Before the beginning of the acceptance period of the Offer, the Offeror, as required by applicable law, will publish the Offer Document, which DeA Capital’s shareholders should carefully examine.
The Offer is directed, under the same conditions, to all the holders of the shares of DeA Capital and will be promoted in Italy as the shares are listed on Euronext STAR Milan organized and managed by Borsa Italiana S.p.A. and, except as indicated below, are subject to disclosure obligations and procedural requirements under Italian law.
As at the date of this Communication, the Offer has not been and will not be promoted or disseminated in the United States of America, Canada, Japan, and Australia, nor in any other country where such Offer is prohibited in the absence of authorization by the competent authorities or other compliance by the Offeror (such countries, including the United States of America, Canada, Japan and Australia, collectively, the “Other Countries”), nor by using domestic or international means of communication or commerce of the Other Countries (including, but not limited to, the postal network, facsimile, electronic mail, telephone and Internet), nor through any facility of any of the financial intermediaries of the Other Countries, nor in any other manner.

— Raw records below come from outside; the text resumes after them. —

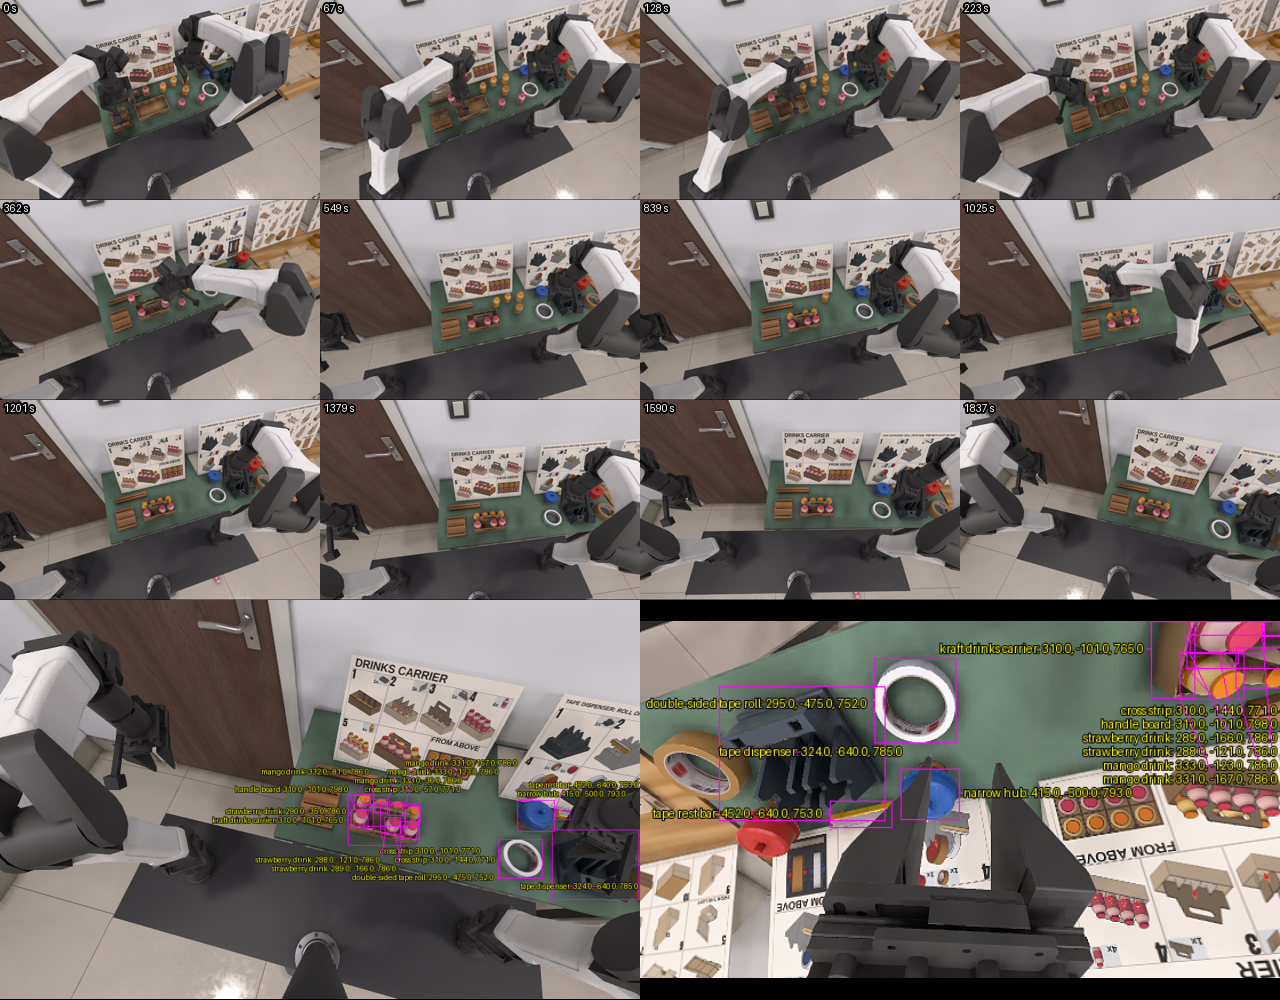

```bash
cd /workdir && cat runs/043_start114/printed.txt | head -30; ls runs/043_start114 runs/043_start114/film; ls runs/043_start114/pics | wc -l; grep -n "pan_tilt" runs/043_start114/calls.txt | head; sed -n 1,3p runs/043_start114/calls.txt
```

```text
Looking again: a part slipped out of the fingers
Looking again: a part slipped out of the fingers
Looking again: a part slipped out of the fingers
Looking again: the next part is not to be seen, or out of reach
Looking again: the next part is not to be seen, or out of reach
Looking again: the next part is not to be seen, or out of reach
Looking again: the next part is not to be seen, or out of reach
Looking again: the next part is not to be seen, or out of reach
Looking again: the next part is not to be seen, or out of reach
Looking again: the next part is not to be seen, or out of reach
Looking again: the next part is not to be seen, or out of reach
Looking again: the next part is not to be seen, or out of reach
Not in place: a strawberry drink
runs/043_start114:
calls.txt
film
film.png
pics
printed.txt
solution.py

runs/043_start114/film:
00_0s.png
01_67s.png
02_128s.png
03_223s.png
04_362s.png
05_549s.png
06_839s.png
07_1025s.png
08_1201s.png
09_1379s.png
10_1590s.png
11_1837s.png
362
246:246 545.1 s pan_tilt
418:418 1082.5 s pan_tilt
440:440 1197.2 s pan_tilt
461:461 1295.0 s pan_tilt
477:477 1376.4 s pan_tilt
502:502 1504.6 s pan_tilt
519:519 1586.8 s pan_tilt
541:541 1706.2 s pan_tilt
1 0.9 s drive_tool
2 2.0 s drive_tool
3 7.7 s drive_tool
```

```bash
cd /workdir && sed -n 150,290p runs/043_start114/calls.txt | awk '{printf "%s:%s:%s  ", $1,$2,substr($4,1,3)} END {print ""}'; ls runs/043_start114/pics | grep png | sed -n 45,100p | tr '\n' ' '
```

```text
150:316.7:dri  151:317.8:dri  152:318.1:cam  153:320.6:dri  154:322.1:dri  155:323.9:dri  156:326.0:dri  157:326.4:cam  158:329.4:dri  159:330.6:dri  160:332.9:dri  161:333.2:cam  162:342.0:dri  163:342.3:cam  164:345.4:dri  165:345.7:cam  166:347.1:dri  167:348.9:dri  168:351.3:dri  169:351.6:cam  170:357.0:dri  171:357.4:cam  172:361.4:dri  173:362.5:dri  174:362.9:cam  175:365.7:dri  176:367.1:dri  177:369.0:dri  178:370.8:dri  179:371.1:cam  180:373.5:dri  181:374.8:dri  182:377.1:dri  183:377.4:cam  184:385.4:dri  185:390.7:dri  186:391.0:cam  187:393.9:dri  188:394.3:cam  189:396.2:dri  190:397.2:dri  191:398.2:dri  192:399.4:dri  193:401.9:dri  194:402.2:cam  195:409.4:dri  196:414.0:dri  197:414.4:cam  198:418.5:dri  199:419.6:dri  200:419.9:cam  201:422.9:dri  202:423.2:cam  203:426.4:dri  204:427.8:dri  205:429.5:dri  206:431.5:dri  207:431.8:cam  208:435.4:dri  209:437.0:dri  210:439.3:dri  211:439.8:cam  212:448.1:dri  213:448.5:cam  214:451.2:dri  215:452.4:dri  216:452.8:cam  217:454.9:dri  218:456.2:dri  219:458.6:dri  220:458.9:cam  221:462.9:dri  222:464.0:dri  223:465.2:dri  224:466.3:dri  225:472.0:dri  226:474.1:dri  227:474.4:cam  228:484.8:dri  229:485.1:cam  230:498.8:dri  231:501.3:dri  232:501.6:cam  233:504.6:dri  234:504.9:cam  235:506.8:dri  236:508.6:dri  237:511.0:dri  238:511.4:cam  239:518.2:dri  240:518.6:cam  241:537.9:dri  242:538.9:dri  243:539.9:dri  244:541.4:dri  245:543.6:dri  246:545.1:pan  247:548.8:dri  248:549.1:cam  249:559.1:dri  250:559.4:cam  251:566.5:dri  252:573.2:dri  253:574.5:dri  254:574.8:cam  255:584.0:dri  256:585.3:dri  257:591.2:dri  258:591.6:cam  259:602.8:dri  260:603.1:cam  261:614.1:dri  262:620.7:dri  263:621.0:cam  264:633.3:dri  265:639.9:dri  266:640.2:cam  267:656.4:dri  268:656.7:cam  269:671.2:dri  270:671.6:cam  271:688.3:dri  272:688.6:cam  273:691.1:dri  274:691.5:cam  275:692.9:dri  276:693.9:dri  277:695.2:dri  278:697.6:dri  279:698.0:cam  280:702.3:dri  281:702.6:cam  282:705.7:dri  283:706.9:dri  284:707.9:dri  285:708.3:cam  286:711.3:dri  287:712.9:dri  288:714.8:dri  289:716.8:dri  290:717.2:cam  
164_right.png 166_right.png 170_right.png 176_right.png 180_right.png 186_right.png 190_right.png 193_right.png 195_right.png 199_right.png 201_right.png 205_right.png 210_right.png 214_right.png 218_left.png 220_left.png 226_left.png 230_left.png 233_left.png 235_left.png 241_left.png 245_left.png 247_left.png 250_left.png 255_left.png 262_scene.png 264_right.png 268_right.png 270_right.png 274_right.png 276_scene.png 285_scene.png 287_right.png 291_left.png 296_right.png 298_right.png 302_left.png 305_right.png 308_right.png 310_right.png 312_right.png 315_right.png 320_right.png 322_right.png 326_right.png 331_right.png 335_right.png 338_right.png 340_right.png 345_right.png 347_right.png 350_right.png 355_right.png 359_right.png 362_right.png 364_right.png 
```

This communication does not constitute an offer or solicitation of an offer of securities in the United States of America or the Other Countries. No securities of DeA Capital or the Offeror have been registered pursuant to the Securities Act of 1933, as amended, and neither DeA Capital nor the Offeror intends to register such securities in the United States of America or conduct a public offering of the securities in the United States of America. There will be no public offering of the securities in the United States of America or in the Other Countries. Any public offering of securities to be made in the United States or the Other Countries will be made by means of an offering memorandum that may be obtained from the relevant issuer and that will contain detailed information about the issuer and management, as well as related financial statements.
No instrument may be offered or sold in the Other Countries in the absence of specific authorization in compliance with the applicable provisions of the local law of said countries or in derogation of said provisions. Acceptance of the Offer by parties resident in countries other than Italy may be subject to specific obligations or restrictions provided by legal or regulatory provisions. Parties who wish to take part in the Offer bear the exclusive responsibility to comply with those laws and therefore prior to accepting the Offer, those parties are required to verify their possible existence and applicability, consulting their own advisors.
 The Offer Document has been published and is available only in Italian.